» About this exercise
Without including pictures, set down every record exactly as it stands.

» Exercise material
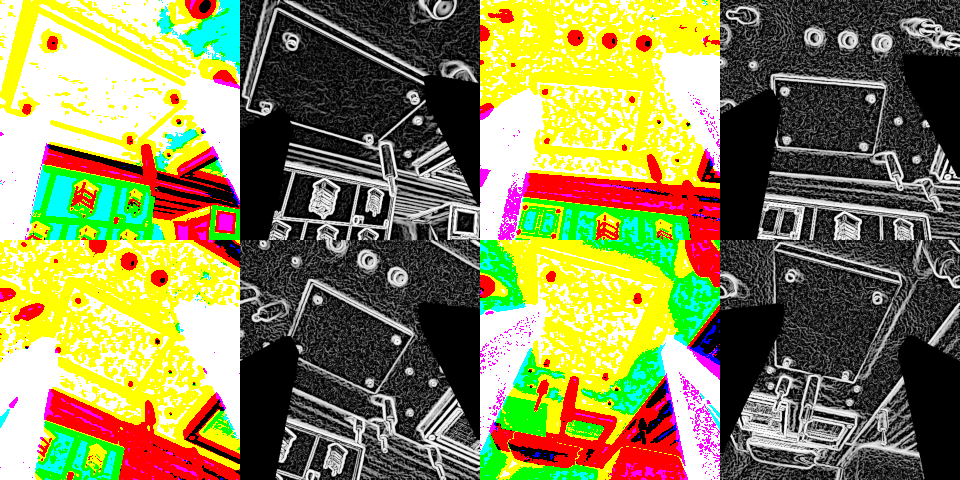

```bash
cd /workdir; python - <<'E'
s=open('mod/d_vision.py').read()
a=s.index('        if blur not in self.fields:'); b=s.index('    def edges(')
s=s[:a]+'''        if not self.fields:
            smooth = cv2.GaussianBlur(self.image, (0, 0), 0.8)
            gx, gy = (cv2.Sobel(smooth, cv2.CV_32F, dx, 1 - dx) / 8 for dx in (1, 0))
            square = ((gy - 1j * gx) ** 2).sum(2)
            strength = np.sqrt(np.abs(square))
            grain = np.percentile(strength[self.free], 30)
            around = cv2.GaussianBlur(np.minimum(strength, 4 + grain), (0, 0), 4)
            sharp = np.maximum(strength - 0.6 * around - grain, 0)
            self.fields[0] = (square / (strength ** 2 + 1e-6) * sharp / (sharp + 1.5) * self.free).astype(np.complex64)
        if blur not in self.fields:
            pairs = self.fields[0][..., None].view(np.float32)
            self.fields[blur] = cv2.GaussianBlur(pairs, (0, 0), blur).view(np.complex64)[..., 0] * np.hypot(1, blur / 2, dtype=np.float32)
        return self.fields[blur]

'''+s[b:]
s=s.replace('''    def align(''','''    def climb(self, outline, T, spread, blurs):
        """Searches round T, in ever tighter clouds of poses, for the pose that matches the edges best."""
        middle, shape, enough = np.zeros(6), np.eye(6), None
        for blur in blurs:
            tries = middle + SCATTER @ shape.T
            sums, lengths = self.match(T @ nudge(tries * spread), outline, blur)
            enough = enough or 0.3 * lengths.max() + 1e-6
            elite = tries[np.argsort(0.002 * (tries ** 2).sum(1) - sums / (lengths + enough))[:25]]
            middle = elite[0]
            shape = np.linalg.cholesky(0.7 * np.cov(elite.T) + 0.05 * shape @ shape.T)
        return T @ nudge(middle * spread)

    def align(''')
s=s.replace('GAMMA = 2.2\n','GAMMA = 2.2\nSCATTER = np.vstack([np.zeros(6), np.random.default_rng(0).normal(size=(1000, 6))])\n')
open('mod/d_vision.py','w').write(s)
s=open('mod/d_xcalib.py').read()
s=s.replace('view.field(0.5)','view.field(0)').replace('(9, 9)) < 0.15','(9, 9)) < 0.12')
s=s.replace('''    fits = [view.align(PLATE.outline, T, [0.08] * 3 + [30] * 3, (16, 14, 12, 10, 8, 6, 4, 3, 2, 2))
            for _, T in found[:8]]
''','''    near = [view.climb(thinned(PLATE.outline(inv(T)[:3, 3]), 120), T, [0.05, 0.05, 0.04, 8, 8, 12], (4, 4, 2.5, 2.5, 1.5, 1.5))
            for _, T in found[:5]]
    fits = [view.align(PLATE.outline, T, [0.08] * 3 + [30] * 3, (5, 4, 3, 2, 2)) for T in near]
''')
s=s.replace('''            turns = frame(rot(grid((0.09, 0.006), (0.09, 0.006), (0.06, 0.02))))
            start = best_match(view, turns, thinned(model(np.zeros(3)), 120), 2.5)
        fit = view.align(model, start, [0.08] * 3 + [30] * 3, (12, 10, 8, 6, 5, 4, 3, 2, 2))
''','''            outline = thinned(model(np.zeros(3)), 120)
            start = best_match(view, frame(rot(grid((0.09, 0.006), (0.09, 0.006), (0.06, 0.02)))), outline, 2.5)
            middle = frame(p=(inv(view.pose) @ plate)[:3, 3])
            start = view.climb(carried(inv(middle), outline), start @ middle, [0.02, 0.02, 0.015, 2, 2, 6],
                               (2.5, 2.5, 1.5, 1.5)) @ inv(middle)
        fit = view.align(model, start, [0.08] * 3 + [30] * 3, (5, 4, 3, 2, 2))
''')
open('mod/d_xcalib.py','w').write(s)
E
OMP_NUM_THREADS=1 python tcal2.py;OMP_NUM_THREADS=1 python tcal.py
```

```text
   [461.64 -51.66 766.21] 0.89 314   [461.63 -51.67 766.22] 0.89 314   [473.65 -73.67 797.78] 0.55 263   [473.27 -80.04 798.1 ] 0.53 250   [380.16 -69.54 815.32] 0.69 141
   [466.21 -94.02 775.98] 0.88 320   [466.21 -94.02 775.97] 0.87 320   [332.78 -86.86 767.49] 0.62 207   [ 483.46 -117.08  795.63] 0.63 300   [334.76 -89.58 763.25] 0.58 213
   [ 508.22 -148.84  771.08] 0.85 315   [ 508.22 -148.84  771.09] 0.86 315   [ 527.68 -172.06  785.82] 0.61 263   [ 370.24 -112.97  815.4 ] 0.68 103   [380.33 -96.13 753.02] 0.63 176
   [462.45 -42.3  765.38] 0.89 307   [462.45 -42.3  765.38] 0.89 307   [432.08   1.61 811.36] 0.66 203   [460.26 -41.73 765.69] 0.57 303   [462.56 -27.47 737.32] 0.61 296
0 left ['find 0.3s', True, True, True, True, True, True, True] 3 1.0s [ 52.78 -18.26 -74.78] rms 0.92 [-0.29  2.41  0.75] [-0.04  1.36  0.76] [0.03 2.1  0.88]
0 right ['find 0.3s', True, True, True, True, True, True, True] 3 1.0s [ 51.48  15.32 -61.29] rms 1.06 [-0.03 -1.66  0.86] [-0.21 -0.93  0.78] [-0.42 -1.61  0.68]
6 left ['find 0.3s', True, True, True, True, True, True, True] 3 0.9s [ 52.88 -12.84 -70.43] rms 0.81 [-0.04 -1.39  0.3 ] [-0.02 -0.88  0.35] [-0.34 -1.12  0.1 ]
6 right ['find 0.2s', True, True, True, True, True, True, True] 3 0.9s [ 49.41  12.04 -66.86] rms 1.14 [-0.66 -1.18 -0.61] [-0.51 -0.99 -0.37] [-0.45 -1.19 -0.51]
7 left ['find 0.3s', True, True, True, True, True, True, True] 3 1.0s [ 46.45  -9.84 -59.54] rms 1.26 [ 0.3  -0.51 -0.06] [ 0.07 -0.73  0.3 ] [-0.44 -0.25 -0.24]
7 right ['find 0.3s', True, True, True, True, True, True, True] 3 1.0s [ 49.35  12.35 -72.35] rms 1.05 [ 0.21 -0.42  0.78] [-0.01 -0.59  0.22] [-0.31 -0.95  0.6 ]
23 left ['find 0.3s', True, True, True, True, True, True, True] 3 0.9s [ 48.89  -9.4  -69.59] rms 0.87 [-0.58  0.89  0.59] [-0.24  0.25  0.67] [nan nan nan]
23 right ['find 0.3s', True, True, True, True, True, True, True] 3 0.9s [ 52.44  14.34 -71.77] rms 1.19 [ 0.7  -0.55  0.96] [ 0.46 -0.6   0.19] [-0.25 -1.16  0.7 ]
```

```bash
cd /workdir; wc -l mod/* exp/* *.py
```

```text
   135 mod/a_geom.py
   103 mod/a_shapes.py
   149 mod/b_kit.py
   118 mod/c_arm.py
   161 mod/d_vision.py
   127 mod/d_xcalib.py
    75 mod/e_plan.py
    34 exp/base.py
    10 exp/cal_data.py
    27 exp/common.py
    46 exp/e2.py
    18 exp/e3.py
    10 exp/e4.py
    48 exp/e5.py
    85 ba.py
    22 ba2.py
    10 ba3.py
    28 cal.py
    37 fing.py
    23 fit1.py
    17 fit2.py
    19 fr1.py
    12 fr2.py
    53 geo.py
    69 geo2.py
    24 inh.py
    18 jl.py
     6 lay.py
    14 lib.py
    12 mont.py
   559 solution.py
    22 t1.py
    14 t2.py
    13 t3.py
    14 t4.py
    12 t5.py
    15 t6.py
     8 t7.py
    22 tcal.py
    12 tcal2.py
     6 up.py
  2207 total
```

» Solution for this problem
```bash
cd /workdir; python - <<'E'
s=open('mod/d_vision.py').read()
a=s.index('        if blur not in self.fields:'); b=s.index('    def edges(')
s=s[:a]+'''        if not self.fields:
            smooth = cv2.GaussianBlur(self.image, (0, 0), 0.8)
            gx, gy = (cv2.Sobel(smooth, cv2.CV_32F, dx, 1 - dx) / 8 for dx in (1, 0))
            square = ((gy - 1j * gx) ** 2).sum(2)
            strength = np.sqrt(np.abs(square))
            grain = np.percentile(strength[self.free], 30)
            around = cv2.GaussianBlur(np.minimum(strength, 4 + grain), (0, 0), 4)
            sharp = np.maximum(strength - 0.6 * around - grain, 0)
            self.fields[0] = (square / (strength ** 2 + 1e-6) * sharp / (sharp + 1.5) * self.free).astype(np.complex64)
        if blur not in self.fields:
            pairs = self.fields[0][..., None].view(np.float32)
            self.fields[blur] = cv2.GaussianBlur(pairs, (0, 0), blur).view(np.complex64)[..., 0] * np.hypot(1, blur / 2, dtype=np.float32)
        return self.fields[blur]

'''+s[b:]
s=s.replace('''    def align(''','''    def climb(self, outline, T, spread, blurs):
        """Searches round T, in ever tighter clouds of poses, for the pose that matches the edges best."""
        middle, shape, enough = np.zeros(6), np.eye(6), None
        for blur in blurs:
            tries = middle + SCATTER @ shape.T
            sums, lengths = self.match(T @ nudge(tries * spread), outline, blur)
            enough = enough or 0.3 * lengths.max() + 1e-6
            elite = tries[np.argsort(0.002 * (tries ** 2).sum(1) - sums / (lengths + enough))[:25]]
            middle = elite[0]
            shape = np.linalg.cholesky(0.7 * np.cov(elite.T) + 0.05 * shape @ shape.T)
        return T @ nudge(middle * spread)

    def align(''')
s=s.replace('GAMMA = 2.2\n','GAMMA = 2.2\nSCATTER = np.vstack([np.zeros(6), np.random.default_rng(0).normal(size=(1000, 6))])\n')
open('mod/d_vision.py','w').write(s)
s=open('mod/d_xcalib.py').read()
s=s.replace('view.field(0.5)','view.field(0)').replace('(9, 9)) < 0.15','(9, 9)) < 0.12')
s=s.replace('''    fits = [view.align(PLATE.outline, T, [0.08] * 3 + [30] * 3, (16, 14, 12, 10, 8, 6, 4, 3, 2, 2))
            for _, T in found[:8]]
''','''    near = [view.climb(thinned(PLATE.outline(inv(T)[:3, 3]), 120), T, [0.05, 0.05, 0.04, 8, 8, 12], (4, 4, 2.5, 2.5, 1.5, 1.5))
            for _, T in found[:5]]
    fits = [view.align(PLATE.outline, T, [0.08] * 3 + [30] * 3, (5, 4, 3, 2, 2)) for T in near]
''')
s=s.replace('''            turns = frame(rot(grid((0.09, 0.006), (0.09, 0.006), (0.06, 0.02))))
            start = best_match(view, turns, thinned(model(np.zeros(3)), 120), 2.5)
        fit = view.align(model, start, [0.08] * 3 + [30] * 3, (12, 10, 8, 6, 5, 4, 3, 2, 2))
''','''            outline = thinned(model(np.zeros(3)), 120)
            start = best_match(view, frame(rot(grid((0.09, 0.006), (0.09, 0.006), (0.06, 0.02)))), outline, 2.5)
            middle = frame(p=(inv(view.pose) @ plate)[:3, 3])
            start = view.climb(carried(inv(middle), outline), start @ middle, [0.02, 0.02, 0.015, 2, 2, 6],
                               (2.5, 2.5, 1.5, 1.5)) @ inv(middle)
        fit = view.align(model, start, [0.08] * 3 + [30] * 3, (5, 4, 3, 2, 2))
''')
open('mod/d_xcalib.py','w').write(s)
E
OMP_NUM_THREADS=1 python tcal2.py;OMP_NUM_THREADS=1 python tcal.py
```

```text
   [461.64 -51.66 766.21] 0.89 314   [461.63 -51.67 766.22] 0.89 314   [473.65 -73.67 797.78] 0.55 263   [473.27 -80.04 798.1 ] 0.53 250   [380.16 -69.54 815.32] 0.69 141
   [466.21 -94.02 775.98] 0.88 320   [466.21 -94.02 775.97] 0.87 320   [332.78 -86.86 767.49] 0.62 207   [ 483.46 -117.08  795.63] 0.63 300   [334.76 -89.58 763.25] 0.58 213
   [ 508.22 -148.84  771.08] 0.85 315   [ 508.22 -148.84  771.09] 0.86 315   [ 527.68 -172.06  785.82] 0.61 263   [ 370.24 -112.97  815.4 ] 0.68 103   [380.33 -96.13 753.02] 0.63 176
   [462.45 -42.3  765.38] 0.89 307   [462.45 -42.3  765.38] 0.89 307   [432.08   1.61 811.36] 0.66 203   [460.26 -41.73 765.69] 0.57 303   [462.56 -27.47 737.32] 0.61 296
0 left ['find 0.3s', True, True, True, True, True, True, True] 3 1.0s [ 52.78 -18.26 -74.78] rms 0.92 [-0.29  2.41  0.75] [-0.04  1.36  0.76] [0.03 2.1  0.88]
0 right ['find 0.3s', True, True, True, True, True, True, True] 3 1.0s [ 51.48  15.32 -61.29] rms 1.06 [-0.03 -1.66  0.86] [-0.21 -0.93  0.78] [-0.42 -1.61  0.68]
6 left ['find 0.3s', True, True, True, True, True, True, True] 3 0.9s [ 52.88 -12.84 -70.43] rms 0.81 [-0.04 -1.39  0.3 ] [-0.02 -0.88  0.35] [-0.34 -1.12  0.1 ]
6 right ['find 0.2s', True, True, True, True, True, True, True] 3 0.9s [ 49.41  12.04 -66.86] rms 1.14 [-0.66 -1.18 -0.61] [-0.51 -0.99 -0.37] [-0.45 -1.19 -0.51]
7 left ['find 0.3s', True, True, True, True, True, True, True] 3 1.0s [ 46.45  -9.84 -59.54] rms 1.26 [ 0.3  -0.51 -0.06] [ 0.07 -0.73  0.3 ] [-0.44 -0.25 -0.24]
7 right ['find 0.3s', True, True, True, True, True, True, True] 3 1.0s [ 49.35  12.35 -72.35] rms 1.05 [ 0.21 -0.42  0.78] [-0.01 -0.59  0.22] [-0.31 -0.95  0.6 ]
23 left ['find 0.3s', True, True, True, True, True, True, True] 3 0.9s [ 48.89  -9.4  -69.59] rms 0.87 [-0.58  0.89  0.59] [-0.24  0.25  0.67] [nan nan nan]
23 right ['find 0.3s', True, True, True, True, True, True, True] 3 0.9s [ 52.44  14.34 -71.77] rms 1.19 [ 0.7  -0.55  0.96] [ 0.46 -0.6   0.19] [-0.25 -1.16  0.7 ]
```

```bash
cd /workdir; wc -l mod/* exp/* *.py
```

```text
   135 mod/a_geom.py
   103 mod/a_shapes.py
   149 mod/b_kit.py
   118 mod/c_arm.py
   161 mod/d_vision.py
   127 mod/d_xcalib.py
    75 mod/e_plan.py
    34 exp/base.py
    10 exp/cal_data.py
    27 exp/common.py
    46 exp/e2.py
    18 exp/e3.py
    10 exp/e4.py
    48 exp/e5.py
    85 ba.py
    22 ba2.py
    10 ba3.py
    28 cal.py
    37 fing.py
    23 fit1.py
    17 fit2.py
    19 fr1.py
    12 fr2.py
    53 geo.py
    69 geo2.py
    24 inh.py
    18 jl.py
     6 lay.py
    14 lib.py
    12 mont.py
   559 solution.py
    22 t1.py
    14 t2.py
    13 t3.py
    14 t4.py
    12 t5.py
    15 t6.py
     8 t7.py
    22 tcal.py
    12 tcal2.py
     6 up.py
  2207 total
```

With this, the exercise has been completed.